慕容長天抿了抿嘴,眼神冷冽道:“你是不是聽不明白,我讓你滾。”
“我不滾,我想将軍了。”秦白榆眼眶通紅,死死摟住他的肩膀,“夜裡冷,沒有将軍抱我入眠,我睡不好。”
“冷就多蓋床被子!找我有什麼用!”慕容長天煩躁地将他往外扯,“别煩我,聽不懂人話是不是?非要砍你兩刀才知道怕!”
“你剛才砸到我的腳了。”
“放屁!”
“真的。”秦白榆屈起膝蓋,将鞋襪脫了,撩起衣擺給他看。
飛濺的碎片割破了腳踝,流了幾滴血,在白嫩細滑的肌膚上顯得格外刺眼。
慕容長天捧着他的腳,拿手指擦了血,“哪有這麼嬌氣?”
“疼~輕一點兒~”秦白榆哀怨地瞪他。
慕容長天死死擰着眉:“你他娘的要裝到什麼時候?”
秦白榆揉了揉鼻子,讨好地沖他笑。
“你從裡到外,從頭到腳沒有半點是真的!”
“心是真的。”
慕容長天不耐煩。
秦白榆抿着嘴笑,懶洋洋往下躺,腦袋枕在他大腿上,仰面盯着他看了一會兒,悠悠問道:“我喜歡将軍的權勢,喜歡将軍的富貴,喜歡将軍英俊的臉龐和偉岸的身軀,隻是這樣,不行嗎?”
慕容長天幾欲哽血,說來道去,仍是不喜歡他。
“秦小虎,你是要逼死我。”慕容長天俯下身狠狠親他,“我從前對你太寬容了,今後你這張嘴還是少說話為妙。”
他打橫将秦白榆抱起,輕輕放去床榻上,覆身壓了上去,“沒有一句我愛聽的。”
秦白榆笑得肩膀直抖。
慕容長天親了親他的嘴唇,認真說道:“過了年我要出遠門,你乖乖待在家裡,莫要與人起紛争,若是有人欺負你,你隻管一筆筆記下來,待我回來再為你報仇。”
“你要去哪兒?”
慕容長天沉默了一會兒說:“龍城,為國君尋藥。”
秦白榆驚惶無措,攥緊了他的衣襟道:“你不能去,此行九死一生,去了就沒有回頭路了。”
“九死一生,仍有一生。”慕容長天聲音沙啞道,“你照顧好自己,我已安排了人手保護你,隻要你等我,一定活着回來。”
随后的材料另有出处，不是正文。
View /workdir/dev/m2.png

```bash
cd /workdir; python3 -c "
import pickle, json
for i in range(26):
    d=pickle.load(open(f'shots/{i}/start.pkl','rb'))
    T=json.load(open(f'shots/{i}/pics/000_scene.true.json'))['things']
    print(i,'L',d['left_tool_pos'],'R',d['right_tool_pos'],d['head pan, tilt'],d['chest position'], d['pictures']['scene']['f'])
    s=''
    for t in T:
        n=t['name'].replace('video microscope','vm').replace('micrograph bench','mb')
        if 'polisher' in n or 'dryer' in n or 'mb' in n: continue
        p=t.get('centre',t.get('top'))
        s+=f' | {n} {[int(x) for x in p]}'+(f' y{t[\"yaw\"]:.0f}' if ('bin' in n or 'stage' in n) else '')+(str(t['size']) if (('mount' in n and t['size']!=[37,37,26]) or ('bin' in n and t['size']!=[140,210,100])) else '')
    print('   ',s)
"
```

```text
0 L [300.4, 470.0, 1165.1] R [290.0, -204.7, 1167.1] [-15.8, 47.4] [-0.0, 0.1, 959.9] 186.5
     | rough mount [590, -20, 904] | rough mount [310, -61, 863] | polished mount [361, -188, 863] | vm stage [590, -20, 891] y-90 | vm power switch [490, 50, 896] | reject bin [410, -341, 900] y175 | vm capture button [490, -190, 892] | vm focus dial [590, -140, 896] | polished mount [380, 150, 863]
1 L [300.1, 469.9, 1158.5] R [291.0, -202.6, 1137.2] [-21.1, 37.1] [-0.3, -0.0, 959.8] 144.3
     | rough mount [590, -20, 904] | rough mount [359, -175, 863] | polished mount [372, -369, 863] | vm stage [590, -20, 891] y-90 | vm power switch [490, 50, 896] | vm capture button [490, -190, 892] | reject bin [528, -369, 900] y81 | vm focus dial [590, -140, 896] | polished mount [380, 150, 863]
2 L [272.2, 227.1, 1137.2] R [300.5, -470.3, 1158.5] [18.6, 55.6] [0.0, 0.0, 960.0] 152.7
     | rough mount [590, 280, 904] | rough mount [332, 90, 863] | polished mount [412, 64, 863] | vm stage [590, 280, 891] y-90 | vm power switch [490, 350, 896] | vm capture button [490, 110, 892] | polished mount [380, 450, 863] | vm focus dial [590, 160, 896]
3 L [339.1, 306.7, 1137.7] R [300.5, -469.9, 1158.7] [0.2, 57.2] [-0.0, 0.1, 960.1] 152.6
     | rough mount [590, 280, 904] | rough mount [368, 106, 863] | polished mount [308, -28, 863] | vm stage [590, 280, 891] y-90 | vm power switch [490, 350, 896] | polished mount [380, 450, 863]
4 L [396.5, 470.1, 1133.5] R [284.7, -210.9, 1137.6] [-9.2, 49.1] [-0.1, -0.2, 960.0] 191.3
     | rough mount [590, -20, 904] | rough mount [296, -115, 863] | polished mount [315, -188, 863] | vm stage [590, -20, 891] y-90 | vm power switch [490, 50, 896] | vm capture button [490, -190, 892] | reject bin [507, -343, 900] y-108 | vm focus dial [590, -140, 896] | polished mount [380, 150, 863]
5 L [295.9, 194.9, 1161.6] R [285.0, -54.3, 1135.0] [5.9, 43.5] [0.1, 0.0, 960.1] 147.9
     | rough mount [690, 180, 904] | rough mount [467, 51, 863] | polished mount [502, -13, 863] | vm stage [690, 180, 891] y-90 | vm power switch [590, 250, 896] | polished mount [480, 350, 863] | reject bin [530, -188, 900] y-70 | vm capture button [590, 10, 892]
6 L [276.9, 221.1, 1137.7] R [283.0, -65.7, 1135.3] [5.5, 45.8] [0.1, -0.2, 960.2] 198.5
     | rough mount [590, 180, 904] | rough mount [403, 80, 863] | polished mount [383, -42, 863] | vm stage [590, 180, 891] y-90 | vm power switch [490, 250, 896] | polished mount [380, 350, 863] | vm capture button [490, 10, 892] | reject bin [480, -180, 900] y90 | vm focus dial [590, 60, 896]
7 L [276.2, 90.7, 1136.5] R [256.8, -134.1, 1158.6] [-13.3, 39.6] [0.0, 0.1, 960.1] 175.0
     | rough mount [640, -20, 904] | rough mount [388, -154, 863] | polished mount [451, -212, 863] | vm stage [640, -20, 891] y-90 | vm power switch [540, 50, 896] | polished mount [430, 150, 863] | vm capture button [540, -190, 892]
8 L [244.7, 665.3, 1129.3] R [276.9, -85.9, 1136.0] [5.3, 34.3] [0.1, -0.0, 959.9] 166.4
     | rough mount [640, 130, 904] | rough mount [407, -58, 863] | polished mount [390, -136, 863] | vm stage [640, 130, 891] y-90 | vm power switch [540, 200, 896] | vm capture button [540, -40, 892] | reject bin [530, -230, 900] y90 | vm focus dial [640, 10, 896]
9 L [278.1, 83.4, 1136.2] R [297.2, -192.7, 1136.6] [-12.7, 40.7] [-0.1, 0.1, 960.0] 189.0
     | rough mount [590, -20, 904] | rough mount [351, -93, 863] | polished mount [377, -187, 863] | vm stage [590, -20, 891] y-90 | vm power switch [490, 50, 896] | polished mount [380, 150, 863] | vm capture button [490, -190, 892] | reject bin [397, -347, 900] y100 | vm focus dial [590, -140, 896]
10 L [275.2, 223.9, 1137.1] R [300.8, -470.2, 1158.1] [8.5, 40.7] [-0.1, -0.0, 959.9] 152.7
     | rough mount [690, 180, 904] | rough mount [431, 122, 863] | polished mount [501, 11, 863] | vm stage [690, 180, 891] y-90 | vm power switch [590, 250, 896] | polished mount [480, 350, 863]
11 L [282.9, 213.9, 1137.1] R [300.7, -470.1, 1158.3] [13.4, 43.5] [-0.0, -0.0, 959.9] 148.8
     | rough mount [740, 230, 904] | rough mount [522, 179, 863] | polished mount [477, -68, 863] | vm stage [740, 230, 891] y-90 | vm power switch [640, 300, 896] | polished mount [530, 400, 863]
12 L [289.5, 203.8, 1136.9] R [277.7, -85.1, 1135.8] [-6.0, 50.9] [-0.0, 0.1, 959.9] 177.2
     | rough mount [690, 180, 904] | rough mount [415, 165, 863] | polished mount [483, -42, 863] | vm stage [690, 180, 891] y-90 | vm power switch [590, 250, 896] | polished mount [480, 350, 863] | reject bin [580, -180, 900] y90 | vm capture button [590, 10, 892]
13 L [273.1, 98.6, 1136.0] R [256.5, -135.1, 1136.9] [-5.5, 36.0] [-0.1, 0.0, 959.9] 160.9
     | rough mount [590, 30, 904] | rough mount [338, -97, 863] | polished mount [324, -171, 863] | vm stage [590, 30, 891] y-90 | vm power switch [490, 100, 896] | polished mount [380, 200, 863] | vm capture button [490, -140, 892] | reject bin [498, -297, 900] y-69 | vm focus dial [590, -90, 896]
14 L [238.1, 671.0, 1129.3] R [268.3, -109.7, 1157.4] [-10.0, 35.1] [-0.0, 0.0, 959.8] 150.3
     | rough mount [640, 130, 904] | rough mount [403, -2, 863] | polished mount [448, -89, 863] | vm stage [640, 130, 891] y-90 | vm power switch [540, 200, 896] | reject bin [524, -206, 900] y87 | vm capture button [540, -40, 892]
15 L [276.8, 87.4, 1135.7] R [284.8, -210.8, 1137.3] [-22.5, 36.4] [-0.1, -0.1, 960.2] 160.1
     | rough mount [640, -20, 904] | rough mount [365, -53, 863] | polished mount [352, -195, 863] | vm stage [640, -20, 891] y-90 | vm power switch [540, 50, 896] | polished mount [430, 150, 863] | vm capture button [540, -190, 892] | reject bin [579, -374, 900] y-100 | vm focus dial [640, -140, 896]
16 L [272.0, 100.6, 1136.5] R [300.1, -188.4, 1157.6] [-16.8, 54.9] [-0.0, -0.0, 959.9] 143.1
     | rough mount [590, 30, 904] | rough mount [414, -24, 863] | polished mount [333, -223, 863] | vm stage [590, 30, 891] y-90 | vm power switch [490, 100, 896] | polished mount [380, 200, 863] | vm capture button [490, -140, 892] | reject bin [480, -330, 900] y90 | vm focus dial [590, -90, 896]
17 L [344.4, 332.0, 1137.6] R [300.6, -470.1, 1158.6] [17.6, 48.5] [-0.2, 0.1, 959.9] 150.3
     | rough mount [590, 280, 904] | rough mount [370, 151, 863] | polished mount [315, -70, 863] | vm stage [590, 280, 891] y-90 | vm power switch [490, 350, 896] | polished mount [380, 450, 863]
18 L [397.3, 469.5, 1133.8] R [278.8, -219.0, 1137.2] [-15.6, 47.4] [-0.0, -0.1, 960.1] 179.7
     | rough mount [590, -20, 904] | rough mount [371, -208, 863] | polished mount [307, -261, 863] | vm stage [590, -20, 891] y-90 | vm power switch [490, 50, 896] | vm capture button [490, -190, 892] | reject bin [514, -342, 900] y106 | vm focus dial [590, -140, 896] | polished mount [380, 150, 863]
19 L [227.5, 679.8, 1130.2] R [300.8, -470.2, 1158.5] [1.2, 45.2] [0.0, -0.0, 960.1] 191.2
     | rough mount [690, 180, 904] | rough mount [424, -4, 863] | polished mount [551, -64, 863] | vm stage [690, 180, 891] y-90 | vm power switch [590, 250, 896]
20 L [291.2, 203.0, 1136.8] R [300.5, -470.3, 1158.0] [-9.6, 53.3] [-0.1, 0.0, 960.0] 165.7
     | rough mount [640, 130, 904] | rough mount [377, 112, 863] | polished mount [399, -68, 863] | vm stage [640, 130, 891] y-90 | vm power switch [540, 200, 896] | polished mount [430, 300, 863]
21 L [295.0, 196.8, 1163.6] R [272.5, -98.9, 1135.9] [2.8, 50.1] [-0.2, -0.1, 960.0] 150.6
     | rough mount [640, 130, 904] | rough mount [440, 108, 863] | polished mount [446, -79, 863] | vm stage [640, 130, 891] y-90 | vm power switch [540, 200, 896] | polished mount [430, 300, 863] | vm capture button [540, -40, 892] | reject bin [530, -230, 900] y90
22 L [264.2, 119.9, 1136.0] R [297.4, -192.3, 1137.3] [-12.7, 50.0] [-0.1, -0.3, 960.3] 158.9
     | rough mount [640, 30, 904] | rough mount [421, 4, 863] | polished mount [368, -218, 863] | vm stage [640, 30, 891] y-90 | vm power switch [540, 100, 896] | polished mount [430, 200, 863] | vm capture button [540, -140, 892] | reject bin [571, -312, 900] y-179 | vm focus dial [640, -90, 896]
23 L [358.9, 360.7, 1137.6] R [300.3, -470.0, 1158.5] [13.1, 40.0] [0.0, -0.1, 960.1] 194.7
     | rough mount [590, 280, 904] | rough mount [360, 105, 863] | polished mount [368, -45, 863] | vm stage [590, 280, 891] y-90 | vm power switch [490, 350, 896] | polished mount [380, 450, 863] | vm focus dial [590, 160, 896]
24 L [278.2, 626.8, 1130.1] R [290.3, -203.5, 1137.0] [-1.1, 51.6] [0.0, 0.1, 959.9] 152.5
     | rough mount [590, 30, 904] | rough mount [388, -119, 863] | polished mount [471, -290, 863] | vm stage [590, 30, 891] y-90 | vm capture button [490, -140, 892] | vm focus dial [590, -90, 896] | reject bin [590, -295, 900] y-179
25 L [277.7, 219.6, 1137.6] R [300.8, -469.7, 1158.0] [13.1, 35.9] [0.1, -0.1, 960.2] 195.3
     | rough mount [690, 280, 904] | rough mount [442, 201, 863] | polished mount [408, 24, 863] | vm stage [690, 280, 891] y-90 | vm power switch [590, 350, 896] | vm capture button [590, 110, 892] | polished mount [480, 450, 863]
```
“我等你,我一定等你。”秦白榆哽咽出聲,細細的淚水從眼角滑落。
慕容長天溫柔地啄吻他的眼眸,紅着眼睛反複呢喃:“我的乖小虎......不哭......我一定回來......等我......”
秦白榆咬住嘴唇,眼淚卻逐漸洶湧,那是可預知的未來,那是一條永無歸途的前路。
他最終嚎啕出聲,全線奔潰。
兩人相擁而眠,肆意的淚水交纏相融,終成一體。
*
一場無止境的夢,從少年初識,到魂歸雲間,宋溫峤被困在夢裡,他掙紮着想要醒來,記憶的碎片卻如翻天海嘯般向他撲來,将他打入深海萬裡,他清楚地意識到自己在做夢,而這場夢做了十年之久,屍骨堆積成山,血海滔天,他在夢裡殺紅了眼,背負千萬亡靈,隻為赴一場宿命的約定。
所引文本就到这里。